Thursday, February 26, 2009

For Immediate Release: March 3, 2009

 

Contact:

Scott Edwards, Legal Director, Waterkeeper Alliance, 914-674-0622 X 13 or sedwards@waterkeeper.org;

Jane F. Barrett, Director, University of Maryland Environmental Law Clinic, 410-706-8074; Michele Merkel, Chesapeake Regional Coordinator, Waterkeeper Alliance at 202-257-0877 or mmerkel@waterkeeper.org

 

MD Nutrient Management Plans

To Become Public Documents

 

 

Annapolis, MD – In an important step towards bringing transparency to industrial agriculture practices in Maryland, a Circuit Court for AnneArundelCounty ruled that Maryland Nutrient Management Plans (NMPs) are public documents, and therefore should be made available for review upon request.

 

“Providing access to Nutrient Management Plans is the first step in empowering citizens to protect themselves, their communities and their waterways,” said Kathy Phillips, Assateague COASTKEEPER.

 

The court ruled on a request by the Maryland Farm Bureau that NMPs be kept confidential.  This request followed a challenge by Waterkeeper Alliance and eight of its Maryland members – Assateaugue Coastkeeper, Baltimore Harbor Waterkeeper, Lower Susquehanna Riverkeeper, Patuxent Riverkeeper, Potomac Riverkeeper, Severn Riverkeeper, South Riverkeeper, and West/Rhode Riverkeeper – represented by the University of Maryland Law Clinic, charging the state with withholding documents that should be public under federal law.

 

Nutrient Management Plans are prepared by farmers across the state to detail how much waste is produced, and how that waste is managed – including the billion pounds of poultry manure produced in the state each year.  Agricultural waste runoff is the primary source of pollution to the Chesapeake Bay

 

The effort by state lawmakers to protect Maryland’s poultry industry continues, however.  A bill before Maryland’s Legislature (SB623; HB1248) proposes to destroy these public documents after three years in order to keep them out of the hands of the public.

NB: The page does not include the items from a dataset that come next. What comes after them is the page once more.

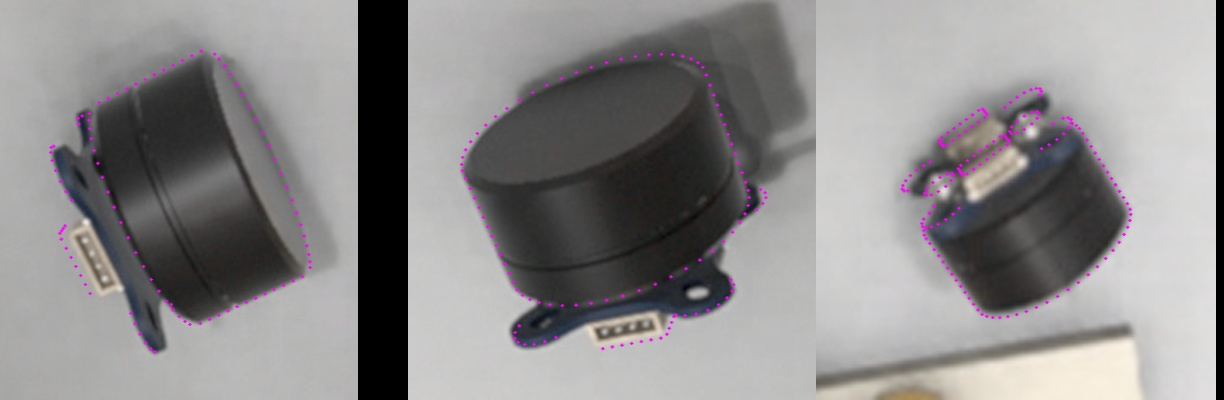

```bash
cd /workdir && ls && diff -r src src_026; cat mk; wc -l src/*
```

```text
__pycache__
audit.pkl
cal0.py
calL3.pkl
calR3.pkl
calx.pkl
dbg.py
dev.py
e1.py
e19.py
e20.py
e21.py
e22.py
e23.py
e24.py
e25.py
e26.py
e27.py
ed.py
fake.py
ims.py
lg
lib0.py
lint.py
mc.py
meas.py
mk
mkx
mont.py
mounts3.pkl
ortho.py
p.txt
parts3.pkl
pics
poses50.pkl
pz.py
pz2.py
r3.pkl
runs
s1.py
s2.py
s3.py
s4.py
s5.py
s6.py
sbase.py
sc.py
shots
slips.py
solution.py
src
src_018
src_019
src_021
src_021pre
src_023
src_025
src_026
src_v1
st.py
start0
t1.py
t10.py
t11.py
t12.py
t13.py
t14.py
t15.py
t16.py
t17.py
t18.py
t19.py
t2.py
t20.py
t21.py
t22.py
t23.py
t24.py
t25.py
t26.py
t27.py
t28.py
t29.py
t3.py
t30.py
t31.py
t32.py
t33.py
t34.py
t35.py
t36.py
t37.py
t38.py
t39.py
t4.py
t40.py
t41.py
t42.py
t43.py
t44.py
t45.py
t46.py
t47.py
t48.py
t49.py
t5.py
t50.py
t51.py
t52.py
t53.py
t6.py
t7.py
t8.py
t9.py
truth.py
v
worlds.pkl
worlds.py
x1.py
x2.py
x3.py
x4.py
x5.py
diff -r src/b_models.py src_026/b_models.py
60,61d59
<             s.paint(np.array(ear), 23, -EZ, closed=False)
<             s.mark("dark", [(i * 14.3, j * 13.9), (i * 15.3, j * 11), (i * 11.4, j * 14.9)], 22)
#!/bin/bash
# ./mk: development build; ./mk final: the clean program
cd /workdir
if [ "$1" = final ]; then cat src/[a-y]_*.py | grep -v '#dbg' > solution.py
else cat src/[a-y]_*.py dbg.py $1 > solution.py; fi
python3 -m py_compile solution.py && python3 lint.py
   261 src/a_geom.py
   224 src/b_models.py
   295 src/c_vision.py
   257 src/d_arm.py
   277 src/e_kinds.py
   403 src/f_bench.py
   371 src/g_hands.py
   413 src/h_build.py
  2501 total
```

Maryland is finally catching up with other states across the country that have for years given citizens the tools they need to help enforce our country’s environmental laws through citizen actions,” Michele Merkel, Chesapeake Regional Coordinator for Waterkeeper Alliance.  “State lawmakers must not cave to the demands of their friends in the poultry industry who seek to continue operating with impunity and out of view of the public.”

 

The federal Clean Water Act requires NMPs to be filed as part of a public permit at livestock facilities over a certain size.  Maryland is currently undergoing the process of issuing these pollution permits.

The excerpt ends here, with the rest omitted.